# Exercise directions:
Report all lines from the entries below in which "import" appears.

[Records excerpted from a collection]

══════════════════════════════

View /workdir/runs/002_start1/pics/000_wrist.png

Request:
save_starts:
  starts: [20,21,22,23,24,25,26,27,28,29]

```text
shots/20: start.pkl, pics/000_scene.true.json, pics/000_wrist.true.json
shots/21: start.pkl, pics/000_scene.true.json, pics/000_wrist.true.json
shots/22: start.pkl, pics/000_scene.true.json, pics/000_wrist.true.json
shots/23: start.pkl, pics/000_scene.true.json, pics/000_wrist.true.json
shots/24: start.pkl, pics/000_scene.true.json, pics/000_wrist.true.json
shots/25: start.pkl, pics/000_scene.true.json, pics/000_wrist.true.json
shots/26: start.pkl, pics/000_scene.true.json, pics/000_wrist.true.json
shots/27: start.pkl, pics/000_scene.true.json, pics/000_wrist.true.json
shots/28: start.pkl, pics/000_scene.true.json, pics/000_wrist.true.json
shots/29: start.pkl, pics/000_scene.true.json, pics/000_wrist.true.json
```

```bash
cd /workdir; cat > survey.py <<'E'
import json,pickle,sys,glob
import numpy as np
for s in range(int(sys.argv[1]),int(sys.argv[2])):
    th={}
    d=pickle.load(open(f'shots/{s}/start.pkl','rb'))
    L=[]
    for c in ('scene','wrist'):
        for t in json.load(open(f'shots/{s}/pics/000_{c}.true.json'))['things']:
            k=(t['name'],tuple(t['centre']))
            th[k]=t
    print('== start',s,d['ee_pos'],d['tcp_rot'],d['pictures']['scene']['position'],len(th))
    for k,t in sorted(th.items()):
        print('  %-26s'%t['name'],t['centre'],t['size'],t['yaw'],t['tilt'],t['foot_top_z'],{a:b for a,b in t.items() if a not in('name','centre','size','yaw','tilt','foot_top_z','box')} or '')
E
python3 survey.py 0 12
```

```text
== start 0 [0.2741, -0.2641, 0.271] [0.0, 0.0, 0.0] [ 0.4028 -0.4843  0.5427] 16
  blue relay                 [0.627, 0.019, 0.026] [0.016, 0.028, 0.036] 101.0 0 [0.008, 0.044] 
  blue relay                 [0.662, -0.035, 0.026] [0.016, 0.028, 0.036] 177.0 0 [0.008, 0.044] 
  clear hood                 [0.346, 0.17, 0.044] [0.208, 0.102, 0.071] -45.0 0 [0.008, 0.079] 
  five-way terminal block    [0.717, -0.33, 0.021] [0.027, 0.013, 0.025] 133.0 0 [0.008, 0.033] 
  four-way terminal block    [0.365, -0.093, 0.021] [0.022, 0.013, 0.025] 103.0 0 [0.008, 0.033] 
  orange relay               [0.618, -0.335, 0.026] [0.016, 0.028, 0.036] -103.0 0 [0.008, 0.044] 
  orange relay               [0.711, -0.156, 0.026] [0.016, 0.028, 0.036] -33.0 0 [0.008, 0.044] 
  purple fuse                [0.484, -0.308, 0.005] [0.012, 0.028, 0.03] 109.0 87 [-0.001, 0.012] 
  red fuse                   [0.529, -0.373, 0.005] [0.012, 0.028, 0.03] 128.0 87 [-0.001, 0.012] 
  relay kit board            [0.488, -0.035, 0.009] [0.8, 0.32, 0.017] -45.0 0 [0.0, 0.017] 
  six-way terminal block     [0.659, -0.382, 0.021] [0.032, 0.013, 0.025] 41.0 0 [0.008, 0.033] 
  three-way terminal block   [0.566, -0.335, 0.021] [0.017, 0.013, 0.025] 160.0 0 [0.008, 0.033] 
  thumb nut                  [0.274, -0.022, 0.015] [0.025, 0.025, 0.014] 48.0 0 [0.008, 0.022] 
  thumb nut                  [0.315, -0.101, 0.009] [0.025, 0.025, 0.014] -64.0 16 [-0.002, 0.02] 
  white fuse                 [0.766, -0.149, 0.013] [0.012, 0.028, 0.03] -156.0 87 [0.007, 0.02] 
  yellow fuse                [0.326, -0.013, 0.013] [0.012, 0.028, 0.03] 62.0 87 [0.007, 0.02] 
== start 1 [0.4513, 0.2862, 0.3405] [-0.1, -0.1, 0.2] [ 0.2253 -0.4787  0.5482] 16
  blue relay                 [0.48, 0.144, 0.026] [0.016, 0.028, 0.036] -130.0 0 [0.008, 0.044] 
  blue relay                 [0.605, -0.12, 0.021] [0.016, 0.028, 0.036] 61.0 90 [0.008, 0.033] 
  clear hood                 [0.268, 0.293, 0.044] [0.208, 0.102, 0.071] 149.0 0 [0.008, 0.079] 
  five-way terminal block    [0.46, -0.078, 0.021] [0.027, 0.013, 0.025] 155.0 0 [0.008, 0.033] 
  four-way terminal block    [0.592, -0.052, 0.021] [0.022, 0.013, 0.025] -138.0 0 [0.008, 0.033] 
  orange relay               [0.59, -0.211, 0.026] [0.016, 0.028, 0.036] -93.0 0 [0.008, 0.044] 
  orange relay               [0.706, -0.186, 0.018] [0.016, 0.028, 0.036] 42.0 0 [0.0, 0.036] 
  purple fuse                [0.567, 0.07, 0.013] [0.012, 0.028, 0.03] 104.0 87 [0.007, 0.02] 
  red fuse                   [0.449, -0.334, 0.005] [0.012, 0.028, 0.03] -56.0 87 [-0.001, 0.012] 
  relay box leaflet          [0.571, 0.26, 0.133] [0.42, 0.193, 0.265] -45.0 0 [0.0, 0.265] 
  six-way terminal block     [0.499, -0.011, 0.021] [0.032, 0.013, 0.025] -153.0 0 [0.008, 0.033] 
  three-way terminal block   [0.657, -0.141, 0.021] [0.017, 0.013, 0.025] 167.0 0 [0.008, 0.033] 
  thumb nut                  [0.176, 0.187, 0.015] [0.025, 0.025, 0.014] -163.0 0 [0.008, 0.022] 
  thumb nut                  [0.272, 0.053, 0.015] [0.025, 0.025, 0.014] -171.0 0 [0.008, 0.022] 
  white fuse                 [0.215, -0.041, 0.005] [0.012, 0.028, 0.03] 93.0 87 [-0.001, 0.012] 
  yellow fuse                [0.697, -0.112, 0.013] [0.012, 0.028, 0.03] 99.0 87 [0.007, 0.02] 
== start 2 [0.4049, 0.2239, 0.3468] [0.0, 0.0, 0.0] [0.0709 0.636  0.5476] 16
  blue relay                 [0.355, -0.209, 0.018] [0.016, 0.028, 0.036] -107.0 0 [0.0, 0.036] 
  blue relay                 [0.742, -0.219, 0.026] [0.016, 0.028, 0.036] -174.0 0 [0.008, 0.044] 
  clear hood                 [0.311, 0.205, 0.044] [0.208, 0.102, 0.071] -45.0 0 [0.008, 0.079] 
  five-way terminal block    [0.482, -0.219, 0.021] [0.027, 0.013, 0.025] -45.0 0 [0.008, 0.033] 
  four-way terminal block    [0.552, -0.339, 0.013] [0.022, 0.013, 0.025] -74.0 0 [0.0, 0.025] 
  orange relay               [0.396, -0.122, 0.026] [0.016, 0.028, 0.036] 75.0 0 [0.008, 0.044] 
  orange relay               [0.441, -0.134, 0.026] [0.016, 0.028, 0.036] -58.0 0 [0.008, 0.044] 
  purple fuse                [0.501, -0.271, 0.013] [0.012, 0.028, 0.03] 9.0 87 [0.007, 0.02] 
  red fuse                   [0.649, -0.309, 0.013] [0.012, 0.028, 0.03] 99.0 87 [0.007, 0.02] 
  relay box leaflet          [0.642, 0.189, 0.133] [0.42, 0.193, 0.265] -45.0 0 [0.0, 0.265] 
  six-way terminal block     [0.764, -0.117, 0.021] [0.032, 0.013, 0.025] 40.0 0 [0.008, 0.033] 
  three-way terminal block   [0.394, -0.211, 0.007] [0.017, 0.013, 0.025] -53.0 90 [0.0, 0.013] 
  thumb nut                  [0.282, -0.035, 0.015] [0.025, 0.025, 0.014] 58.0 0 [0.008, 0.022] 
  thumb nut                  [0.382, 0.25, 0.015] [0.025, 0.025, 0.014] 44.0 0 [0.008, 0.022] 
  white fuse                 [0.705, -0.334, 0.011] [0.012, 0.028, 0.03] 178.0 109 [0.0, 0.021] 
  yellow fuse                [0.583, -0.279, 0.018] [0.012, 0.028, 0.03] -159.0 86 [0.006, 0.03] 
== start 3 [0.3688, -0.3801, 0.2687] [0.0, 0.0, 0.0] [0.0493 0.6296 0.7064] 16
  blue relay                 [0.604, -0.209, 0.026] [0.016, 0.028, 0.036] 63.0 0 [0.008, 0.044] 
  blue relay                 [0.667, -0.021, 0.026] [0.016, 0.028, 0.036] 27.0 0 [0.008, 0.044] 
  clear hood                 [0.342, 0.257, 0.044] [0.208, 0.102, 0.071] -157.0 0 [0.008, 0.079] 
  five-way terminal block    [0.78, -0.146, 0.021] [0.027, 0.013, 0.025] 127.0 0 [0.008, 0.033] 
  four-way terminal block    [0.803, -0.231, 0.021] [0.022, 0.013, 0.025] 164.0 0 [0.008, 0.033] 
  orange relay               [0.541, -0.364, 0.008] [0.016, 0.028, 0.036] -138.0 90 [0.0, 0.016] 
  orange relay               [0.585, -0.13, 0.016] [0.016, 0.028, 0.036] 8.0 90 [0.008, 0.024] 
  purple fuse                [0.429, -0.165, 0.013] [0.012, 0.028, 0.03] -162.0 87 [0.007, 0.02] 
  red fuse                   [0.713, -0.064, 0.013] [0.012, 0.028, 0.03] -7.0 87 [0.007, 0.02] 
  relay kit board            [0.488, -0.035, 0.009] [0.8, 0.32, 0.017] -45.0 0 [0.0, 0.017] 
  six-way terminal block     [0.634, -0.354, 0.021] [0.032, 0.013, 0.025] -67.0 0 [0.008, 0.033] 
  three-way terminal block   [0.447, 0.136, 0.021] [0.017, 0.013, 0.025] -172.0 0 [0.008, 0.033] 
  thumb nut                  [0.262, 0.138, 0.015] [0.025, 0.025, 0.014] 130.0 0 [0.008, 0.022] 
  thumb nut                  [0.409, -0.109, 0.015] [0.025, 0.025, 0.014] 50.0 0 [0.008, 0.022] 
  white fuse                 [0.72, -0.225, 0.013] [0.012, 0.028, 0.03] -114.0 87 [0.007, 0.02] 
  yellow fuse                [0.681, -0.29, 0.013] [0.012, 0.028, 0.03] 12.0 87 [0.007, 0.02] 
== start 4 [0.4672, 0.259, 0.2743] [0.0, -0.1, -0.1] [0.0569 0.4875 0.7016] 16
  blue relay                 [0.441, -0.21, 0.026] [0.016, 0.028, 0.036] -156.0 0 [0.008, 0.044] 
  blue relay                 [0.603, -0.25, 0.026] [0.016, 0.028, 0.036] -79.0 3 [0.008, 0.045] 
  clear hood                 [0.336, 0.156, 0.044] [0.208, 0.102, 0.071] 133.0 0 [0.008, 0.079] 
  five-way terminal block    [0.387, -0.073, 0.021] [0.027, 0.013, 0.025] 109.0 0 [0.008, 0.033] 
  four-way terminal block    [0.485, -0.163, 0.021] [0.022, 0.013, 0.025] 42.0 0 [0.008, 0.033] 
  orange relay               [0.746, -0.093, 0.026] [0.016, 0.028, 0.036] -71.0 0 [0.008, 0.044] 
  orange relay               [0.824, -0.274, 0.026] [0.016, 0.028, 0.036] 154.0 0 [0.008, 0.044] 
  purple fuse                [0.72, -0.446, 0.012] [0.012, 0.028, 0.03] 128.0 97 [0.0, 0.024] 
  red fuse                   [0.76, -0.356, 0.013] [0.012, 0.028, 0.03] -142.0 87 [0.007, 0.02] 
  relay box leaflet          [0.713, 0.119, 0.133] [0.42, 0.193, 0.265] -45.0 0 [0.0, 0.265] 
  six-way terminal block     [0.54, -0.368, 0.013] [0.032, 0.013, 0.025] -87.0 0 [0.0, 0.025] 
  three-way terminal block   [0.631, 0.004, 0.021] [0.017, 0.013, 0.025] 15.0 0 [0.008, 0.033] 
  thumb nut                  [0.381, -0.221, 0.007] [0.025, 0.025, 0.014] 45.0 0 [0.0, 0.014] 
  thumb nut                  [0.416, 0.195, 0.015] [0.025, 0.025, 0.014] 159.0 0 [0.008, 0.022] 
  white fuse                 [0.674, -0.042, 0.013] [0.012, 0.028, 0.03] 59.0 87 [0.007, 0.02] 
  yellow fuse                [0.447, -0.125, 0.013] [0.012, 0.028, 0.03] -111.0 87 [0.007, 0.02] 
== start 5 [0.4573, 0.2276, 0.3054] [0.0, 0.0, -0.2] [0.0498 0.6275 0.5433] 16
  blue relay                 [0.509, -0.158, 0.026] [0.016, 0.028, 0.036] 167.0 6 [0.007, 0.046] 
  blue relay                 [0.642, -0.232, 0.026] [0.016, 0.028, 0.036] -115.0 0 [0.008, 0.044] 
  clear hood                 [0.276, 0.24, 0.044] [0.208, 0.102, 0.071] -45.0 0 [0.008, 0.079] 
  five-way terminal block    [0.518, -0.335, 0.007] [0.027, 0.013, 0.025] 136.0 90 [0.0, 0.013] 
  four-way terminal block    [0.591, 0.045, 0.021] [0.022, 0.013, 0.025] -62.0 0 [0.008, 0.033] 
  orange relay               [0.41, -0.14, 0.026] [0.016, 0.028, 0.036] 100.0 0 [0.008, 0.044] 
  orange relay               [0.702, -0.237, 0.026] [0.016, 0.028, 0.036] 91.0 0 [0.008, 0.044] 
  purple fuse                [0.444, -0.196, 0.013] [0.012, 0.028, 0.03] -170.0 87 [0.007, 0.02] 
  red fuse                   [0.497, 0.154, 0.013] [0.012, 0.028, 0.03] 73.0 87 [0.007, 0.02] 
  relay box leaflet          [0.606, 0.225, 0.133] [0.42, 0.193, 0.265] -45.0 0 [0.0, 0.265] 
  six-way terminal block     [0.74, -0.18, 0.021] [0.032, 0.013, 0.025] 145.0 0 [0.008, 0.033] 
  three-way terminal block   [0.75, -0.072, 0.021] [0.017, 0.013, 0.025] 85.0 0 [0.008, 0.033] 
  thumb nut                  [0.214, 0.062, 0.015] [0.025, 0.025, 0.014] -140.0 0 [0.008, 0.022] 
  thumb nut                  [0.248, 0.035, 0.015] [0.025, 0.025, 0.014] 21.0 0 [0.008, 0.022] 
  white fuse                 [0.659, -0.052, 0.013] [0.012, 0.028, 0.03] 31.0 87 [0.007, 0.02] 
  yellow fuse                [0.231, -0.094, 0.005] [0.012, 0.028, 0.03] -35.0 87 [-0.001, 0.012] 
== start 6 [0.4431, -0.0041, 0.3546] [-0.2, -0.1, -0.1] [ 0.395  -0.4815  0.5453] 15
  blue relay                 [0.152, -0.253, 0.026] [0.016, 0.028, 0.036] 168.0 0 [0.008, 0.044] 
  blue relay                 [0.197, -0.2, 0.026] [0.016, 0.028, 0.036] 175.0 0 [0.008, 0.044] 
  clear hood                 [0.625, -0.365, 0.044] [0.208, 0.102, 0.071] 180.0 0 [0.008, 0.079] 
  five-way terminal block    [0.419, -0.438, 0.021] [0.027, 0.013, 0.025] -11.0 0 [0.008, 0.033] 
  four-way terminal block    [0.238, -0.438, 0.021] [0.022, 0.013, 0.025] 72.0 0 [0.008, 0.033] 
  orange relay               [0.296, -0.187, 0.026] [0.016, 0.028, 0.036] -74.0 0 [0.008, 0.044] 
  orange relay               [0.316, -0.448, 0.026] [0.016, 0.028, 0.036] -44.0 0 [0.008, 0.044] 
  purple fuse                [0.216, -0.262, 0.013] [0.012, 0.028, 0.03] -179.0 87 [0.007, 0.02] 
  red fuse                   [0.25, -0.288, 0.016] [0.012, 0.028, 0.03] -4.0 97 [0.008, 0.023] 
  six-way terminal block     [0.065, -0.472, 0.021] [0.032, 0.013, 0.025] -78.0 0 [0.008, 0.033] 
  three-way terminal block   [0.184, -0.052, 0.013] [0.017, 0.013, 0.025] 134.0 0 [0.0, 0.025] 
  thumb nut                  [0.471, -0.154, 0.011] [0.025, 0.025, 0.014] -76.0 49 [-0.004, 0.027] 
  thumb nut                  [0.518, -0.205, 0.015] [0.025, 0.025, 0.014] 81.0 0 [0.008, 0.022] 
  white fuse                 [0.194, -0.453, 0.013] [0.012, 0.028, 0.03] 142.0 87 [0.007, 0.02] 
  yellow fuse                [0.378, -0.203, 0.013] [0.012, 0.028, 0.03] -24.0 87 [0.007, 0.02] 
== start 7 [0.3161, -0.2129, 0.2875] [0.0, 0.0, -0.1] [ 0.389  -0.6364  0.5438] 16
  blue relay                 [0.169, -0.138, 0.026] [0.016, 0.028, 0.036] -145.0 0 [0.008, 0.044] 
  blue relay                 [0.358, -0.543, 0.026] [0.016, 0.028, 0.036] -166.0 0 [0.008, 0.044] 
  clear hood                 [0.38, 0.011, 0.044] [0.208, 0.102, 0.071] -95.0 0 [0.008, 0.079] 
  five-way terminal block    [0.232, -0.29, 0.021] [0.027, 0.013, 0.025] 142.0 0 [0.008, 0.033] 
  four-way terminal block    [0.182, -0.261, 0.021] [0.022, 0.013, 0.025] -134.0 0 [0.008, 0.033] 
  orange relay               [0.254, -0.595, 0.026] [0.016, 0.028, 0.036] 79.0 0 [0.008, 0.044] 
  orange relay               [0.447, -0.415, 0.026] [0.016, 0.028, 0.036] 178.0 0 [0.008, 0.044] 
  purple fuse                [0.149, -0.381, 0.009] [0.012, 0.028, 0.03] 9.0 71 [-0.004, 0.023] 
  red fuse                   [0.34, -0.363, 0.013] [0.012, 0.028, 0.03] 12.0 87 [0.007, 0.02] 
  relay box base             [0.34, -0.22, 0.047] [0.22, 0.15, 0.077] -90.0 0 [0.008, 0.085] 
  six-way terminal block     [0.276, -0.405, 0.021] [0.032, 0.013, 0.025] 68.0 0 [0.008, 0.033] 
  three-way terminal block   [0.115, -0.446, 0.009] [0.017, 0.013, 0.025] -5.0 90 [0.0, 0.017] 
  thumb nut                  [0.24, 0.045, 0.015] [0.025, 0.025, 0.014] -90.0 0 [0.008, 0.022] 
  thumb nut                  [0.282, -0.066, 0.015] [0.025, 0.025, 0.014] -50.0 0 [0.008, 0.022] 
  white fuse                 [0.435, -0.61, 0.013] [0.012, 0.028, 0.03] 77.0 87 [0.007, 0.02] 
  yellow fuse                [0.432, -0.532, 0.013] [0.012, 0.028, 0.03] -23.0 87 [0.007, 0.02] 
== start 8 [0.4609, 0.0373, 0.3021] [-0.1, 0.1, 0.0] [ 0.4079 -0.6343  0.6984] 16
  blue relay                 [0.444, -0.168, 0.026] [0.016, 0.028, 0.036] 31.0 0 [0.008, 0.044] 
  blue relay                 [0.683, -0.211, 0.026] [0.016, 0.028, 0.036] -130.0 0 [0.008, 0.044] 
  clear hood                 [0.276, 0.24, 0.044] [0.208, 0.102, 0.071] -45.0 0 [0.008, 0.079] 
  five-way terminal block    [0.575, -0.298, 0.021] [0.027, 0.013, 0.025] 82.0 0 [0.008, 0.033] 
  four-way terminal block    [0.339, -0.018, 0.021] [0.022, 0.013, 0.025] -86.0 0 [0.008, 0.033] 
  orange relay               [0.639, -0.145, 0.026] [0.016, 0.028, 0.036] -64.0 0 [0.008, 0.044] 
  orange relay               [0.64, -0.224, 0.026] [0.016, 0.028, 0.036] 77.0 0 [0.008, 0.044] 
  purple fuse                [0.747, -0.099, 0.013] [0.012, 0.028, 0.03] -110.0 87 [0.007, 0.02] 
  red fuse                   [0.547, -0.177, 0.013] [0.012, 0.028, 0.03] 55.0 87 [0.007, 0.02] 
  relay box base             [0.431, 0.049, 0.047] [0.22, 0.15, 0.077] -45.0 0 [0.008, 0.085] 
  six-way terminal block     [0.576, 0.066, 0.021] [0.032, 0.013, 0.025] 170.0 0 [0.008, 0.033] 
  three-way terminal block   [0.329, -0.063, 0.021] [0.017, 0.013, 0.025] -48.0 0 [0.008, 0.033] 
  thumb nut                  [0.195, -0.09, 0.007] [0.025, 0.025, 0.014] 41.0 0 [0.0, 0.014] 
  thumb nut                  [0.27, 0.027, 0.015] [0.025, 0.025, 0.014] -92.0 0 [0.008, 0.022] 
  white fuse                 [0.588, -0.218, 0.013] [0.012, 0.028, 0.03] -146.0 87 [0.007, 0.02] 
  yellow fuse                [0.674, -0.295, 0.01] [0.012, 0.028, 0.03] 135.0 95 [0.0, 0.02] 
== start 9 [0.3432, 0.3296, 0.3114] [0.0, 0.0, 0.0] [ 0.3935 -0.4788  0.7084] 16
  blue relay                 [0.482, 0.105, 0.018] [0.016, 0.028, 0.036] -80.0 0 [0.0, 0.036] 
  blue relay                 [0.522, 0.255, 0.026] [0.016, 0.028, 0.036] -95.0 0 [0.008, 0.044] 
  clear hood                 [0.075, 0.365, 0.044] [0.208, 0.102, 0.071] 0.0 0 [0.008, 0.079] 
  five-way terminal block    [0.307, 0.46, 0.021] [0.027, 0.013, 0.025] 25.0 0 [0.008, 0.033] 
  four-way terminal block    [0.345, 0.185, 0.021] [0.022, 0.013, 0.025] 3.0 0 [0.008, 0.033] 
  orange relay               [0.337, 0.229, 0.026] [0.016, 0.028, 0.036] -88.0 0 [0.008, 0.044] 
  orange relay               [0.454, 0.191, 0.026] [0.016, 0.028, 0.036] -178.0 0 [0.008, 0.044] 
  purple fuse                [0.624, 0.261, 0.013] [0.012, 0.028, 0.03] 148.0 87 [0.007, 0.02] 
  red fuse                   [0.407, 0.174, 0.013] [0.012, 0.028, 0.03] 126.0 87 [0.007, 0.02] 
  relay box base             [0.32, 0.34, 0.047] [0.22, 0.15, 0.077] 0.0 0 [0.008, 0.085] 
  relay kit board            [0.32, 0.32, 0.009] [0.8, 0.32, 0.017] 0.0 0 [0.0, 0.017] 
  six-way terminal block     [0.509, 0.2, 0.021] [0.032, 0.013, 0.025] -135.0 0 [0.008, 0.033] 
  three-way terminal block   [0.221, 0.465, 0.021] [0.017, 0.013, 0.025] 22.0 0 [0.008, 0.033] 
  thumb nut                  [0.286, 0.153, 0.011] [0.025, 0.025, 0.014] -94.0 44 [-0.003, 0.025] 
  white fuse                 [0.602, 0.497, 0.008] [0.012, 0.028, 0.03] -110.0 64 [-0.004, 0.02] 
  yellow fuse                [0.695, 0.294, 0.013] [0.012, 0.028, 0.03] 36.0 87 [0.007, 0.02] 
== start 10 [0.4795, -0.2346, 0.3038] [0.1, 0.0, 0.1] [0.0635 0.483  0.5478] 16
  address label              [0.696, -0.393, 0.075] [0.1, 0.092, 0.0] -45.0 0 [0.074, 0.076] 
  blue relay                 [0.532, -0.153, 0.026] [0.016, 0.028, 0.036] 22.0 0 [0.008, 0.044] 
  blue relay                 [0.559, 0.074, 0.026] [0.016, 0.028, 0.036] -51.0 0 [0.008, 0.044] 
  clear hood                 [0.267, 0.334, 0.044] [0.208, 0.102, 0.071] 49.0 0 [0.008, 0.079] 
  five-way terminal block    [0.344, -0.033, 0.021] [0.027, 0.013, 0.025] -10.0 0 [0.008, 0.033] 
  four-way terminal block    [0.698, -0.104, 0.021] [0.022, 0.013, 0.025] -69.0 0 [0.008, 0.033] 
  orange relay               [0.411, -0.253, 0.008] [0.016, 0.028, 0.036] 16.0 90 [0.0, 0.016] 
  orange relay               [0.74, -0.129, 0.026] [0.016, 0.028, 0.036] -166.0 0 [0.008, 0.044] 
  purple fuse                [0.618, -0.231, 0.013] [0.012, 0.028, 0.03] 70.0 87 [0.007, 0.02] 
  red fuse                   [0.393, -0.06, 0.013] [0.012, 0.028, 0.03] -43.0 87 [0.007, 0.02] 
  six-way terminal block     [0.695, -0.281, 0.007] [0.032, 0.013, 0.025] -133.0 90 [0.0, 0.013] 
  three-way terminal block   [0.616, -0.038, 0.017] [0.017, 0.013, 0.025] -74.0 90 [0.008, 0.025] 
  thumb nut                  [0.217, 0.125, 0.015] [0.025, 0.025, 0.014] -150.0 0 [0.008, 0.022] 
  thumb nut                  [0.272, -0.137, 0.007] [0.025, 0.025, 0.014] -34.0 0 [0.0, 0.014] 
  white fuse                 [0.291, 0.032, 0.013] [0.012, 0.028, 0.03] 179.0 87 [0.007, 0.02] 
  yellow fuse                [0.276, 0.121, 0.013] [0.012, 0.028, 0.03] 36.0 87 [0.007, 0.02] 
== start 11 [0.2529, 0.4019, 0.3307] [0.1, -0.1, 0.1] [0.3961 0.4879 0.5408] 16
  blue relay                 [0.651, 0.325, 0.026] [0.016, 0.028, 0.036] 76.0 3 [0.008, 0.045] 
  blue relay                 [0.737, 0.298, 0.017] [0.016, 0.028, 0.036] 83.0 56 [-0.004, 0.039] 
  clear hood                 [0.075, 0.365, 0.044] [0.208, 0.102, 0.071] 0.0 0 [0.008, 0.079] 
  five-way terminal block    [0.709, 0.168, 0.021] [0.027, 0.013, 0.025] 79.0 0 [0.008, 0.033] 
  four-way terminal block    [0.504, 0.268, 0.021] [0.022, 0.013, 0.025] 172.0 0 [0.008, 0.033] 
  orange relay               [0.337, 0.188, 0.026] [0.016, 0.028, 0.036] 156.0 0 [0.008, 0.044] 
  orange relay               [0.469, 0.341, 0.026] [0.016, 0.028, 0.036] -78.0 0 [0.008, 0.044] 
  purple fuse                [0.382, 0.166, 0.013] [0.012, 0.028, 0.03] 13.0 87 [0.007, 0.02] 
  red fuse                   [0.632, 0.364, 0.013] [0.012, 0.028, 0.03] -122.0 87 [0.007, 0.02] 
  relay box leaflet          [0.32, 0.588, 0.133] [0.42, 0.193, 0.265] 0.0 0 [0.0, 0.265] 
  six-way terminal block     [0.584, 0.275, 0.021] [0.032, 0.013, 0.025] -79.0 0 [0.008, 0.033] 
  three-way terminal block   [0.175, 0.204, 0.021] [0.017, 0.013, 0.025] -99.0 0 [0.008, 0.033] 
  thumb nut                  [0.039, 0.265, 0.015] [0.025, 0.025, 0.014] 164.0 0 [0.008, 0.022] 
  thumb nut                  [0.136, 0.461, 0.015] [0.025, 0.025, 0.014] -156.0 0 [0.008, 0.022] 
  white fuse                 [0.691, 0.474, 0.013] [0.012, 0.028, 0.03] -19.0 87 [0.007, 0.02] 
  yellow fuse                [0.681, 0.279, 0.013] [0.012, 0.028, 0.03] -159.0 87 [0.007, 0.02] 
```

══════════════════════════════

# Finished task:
import json,pickle,sys,glob
import numpy as np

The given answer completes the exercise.